Through the thick-headed feeling that she couldn’t seem to dislodge, Miranda felt a throb of shock and pity. A thought registered, faintly: she had never seen—or heard—her father cry before. ‘Oh, Dad,’ she said dimly. ‘Shit, Dad. Bloody hell.’ With an effort she dragged her eyes from the baby’s. One hand on the pram handle, one with the phone to her ear, she began to walk again along the path. ‘Can we visit him? I mean—should we?’
‘Yes.’ A heavy sigh. ‘Later today. They’re getting him “settled in”, apparently. I’ll let you know.’
She stood in the hospital foyer with the sleeping baby in her arms, scanning the signs next to the lift, struggling again with the head-fog. Milk-brain, the nurse at the Maternal and Child Health Centre had called it, laughing. ‘You can expect to get a bit of that.’ And it did seem to be more than just tiredness, more than sleep deprivation. She seemed to have become so ineffective. Whole days passed and she got hardly anything done beyond feeding the baby, changing his nappies and making herself toast. The strange thing was that she didn’t mind. It was such a cliché, she knew, but when she looked at him, at her child, and when he smiled at her, when he looked back, so deeply, intensely, everything else just fell away. ‘You have a love affair with them, really,’ her mother had said on one of those first days in the hospital, in the flower-filled room, the baby a neat blanket-wrapped form on the bed between them. And she was right, it was like falling in love, when the rest of the world dimmed into shadows and only one other being shone in the spotlight.
Her finger hovered. Outpatients, Day Clinic, Psychiatric Ward, Crisis Assessment Team. Psychiatric Ward, it must be. She pressed the smeary button and the lift heaved into life. Miranda stood watching the floor numbers light up in sequence, and something penetrated the fog, a stab of apprehension. All she wanted to do was go back down, out the doors, get back in the car and go home. She took a deep breath, breathed in and out, steadily, the way she did when catching a plane, in those minutes between the doors closing and take-off, when she always had to fight an urge to jump up and scream, to make them let her off, quick, before it was too late.
The lift stopped and the doors opened.
There was a smell. Fusty and cloying, fried food and cigarette smoke. And people—there was the smell of unwashed people, hair grease and body odour. Miranda stepped out of the lift and tightened her grip on the baby.
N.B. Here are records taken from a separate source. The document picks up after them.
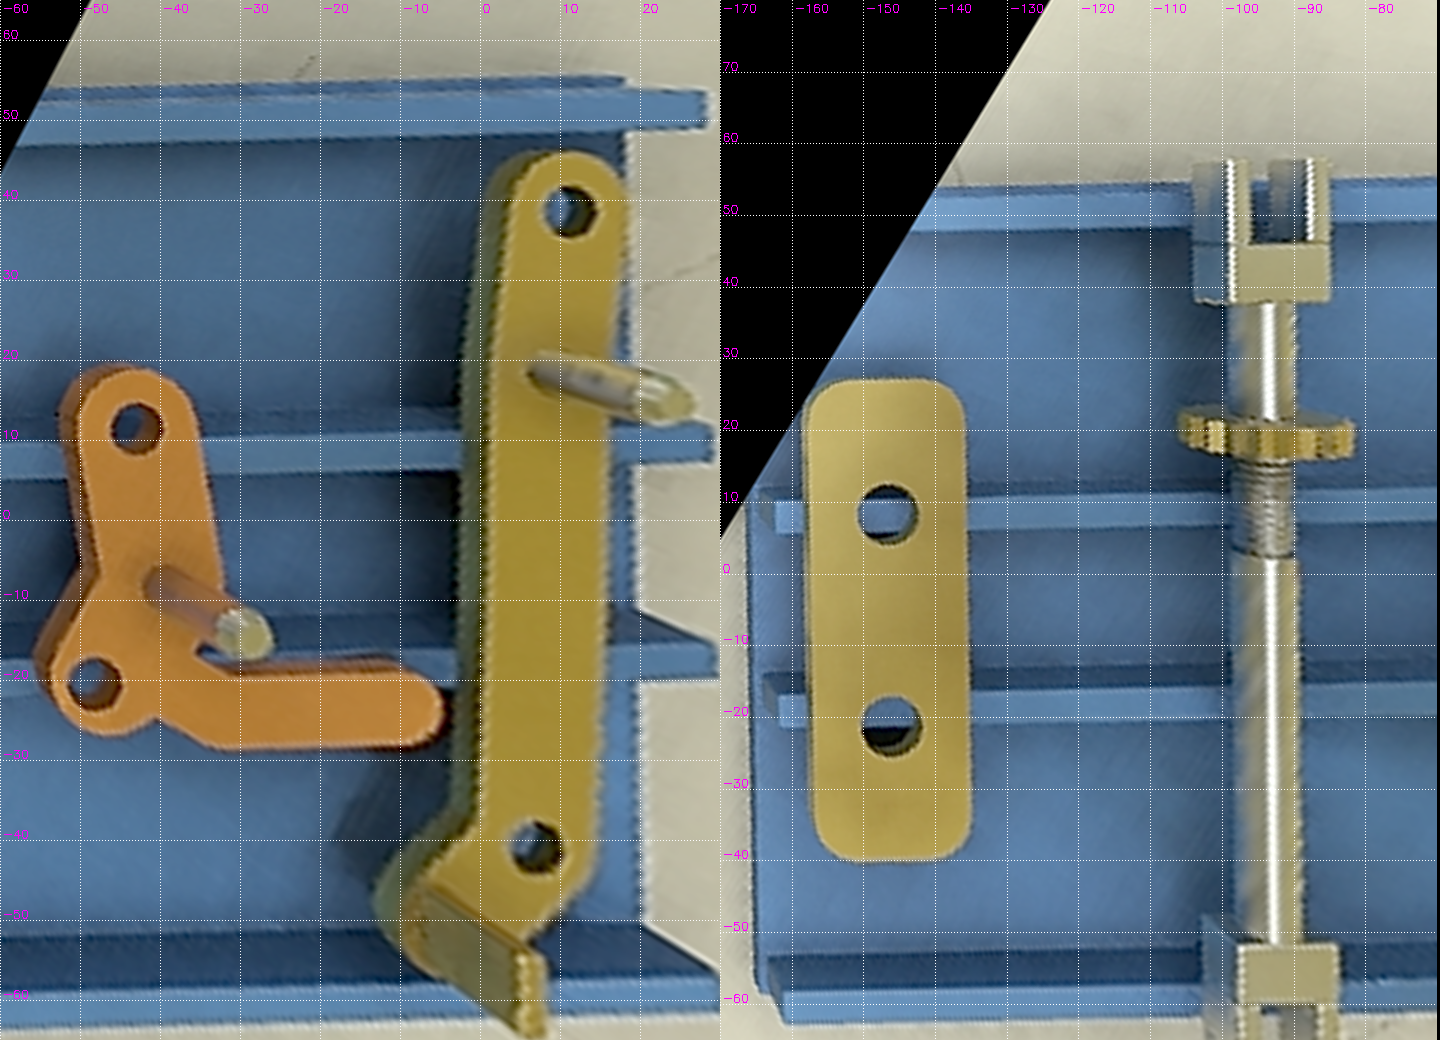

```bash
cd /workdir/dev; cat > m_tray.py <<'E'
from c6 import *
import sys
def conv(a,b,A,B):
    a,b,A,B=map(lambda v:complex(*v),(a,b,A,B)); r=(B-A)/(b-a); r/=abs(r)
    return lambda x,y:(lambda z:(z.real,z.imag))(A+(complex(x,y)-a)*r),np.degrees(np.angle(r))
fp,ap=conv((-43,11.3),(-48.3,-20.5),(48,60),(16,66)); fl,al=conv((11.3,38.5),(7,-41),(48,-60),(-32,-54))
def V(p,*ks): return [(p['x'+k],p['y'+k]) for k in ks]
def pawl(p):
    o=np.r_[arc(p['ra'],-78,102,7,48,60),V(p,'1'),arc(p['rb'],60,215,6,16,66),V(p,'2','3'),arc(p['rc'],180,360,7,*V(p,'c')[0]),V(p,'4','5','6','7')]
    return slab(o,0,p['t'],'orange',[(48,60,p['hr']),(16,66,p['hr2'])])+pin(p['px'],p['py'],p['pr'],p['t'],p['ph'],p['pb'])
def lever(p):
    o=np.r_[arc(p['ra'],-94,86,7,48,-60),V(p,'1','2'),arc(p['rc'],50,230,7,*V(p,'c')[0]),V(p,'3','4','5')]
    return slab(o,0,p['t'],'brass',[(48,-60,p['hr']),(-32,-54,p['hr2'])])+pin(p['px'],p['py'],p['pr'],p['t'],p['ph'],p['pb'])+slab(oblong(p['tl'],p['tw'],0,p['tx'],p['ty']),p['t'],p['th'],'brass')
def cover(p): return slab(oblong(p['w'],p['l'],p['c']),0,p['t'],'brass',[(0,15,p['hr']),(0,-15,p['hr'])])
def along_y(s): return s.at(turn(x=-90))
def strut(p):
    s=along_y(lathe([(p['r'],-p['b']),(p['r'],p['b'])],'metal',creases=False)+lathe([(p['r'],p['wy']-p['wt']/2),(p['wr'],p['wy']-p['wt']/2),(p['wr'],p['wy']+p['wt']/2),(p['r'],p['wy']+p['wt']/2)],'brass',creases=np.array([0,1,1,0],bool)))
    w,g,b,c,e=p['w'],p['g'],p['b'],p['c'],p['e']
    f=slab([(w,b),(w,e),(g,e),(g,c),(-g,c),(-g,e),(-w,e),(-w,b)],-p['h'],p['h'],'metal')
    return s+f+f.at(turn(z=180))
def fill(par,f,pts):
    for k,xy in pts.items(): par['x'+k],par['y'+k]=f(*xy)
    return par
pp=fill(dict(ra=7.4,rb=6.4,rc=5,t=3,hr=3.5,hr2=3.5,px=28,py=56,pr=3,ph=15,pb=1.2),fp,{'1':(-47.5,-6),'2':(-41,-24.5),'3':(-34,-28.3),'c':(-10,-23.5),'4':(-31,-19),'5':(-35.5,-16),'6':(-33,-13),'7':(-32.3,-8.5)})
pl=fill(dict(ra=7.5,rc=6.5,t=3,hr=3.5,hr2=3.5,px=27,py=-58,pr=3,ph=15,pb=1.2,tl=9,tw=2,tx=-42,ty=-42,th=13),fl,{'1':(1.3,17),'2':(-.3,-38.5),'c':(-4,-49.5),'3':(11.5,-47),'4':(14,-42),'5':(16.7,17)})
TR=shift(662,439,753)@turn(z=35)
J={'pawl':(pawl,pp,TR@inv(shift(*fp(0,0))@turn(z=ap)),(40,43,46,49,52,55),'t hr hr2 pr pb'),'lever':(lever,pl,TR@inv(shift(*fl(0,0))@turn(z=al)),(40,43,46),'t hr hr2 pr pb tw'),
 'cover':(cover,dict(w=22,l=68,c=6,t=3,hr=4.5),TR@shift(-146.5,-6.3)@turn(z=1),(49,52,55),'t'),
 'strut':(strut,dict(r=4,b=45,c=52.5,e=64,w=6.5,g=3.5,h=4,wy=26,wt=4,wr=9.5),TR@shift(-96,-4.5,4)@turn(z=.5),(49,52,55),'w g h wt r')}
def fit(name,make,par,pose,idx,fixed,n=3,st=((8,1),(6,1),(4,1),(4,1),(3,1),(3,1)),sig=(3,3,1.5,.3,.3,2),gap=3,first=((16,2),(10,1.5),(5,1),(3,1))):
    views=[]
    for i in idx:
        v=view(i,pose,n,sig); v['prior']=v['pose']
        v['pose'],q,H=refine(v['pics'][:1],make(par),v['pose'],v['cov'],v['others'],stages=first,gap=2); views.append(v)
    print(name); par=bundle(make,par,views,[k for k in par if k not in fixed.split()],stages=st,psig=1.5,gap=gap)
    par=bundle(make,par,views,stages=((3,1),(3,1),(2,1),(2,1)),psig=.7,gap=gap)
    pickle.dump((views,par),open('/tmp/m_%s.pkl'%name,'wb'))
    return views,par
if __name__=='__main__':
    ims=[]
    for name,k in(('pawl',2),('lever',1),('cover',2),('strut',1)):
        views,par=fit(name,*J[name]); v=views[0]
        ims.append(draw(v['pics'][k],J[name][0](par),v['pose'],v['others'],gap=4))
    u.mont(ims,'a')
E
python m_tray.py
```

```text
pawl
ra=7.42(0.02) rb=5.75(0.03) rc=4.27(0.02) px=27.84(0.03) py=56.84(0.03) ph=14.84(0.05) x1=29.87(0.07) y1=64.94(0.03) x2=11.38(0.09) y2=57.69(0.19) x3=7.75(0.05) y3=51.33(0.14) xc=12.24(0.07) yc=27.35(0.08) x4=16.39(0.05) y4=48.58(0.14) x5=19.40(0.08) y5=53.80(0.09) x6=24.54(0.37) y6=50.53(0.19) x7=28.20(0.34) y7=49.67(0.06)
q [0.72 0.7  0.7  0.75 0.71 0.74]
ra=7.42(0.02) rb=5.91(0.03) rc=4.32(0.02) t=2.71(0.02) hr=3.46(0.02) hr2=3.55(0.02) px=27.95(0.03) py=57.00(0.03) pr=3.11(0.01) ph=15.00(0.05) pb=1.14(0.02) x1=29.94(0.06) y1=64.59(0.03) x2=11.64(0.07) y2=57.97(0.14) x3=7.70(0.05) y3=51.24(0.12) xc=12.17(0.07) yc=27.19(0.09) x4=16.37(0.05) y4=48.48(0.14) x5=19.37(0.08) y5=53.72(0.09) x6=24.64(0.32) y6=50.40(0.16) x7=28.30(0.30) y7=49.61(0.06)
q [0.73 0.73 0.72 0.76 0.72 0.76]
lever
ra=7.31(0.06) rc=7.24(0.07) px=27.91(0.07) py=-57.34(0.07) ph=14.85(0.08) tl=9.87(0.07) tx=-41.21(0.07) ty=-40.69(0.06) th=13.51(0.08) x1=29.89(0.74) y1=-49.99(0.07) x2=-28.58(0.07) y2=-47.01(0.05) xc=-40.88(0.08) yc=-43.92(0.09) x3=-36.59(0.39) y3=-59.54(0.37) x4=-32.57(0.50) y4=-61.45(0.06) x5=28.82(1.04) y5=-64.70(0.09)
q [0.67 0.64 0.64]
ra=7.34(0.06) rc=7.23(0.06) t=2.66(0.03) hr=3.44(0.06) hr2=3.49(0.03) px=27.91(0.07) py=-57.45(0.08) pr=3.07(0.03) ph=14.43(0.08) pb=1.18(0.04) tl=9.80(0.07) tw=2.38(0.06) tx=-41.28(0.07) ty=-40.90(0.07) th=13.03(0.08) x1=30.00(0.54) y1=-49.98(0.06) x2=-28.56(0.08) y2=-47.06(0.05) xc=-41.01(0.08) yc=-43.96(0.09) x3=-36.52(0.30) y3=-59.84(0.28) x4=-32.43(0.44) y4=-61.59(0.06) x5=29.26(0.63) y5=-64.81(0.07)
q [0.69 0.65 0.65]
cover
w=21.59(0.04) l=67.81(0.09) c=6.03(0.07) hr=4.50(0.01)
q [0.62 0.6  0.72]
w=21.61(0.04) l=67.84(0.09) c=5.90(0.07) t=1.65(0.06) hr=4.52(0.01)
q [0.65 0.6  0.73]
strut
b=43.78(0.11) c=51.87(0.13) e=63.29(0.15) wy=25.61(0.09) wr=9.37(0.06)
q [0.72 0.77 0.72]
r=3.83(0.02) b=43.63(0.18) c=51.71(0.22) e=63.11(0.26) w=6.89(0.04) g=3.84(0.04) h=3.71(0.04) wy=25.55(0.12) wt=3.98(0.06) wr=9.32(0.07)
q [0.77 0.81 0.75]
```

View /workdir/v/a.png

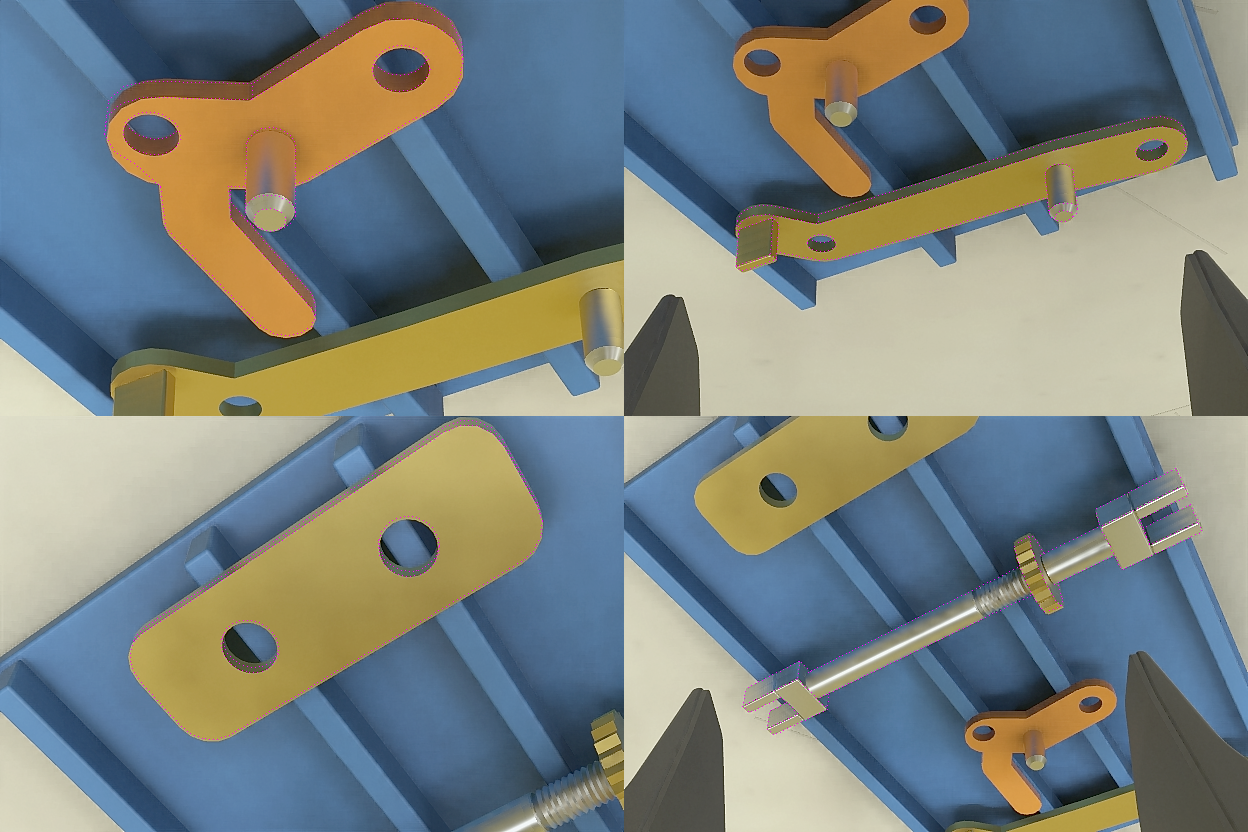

The head-fog had completely lifted and she had that feeling like when you drive past a car accident, and suddenly you’re wide awake, every sense sharp and clear, sitting straight in the seat, hands careful on the wheel.
It appeared she was in the ward. There was no entry point, no reception. They—the people, the patients—were right there, all around. Miranda couldn’t help glancing behind her at the lift. Couldn’t they just walk out, just leave? There was a card-slot under the buttons to the right of the firmly shut doors. Anyone could come in, but to get out you needed a card, or someone with a card.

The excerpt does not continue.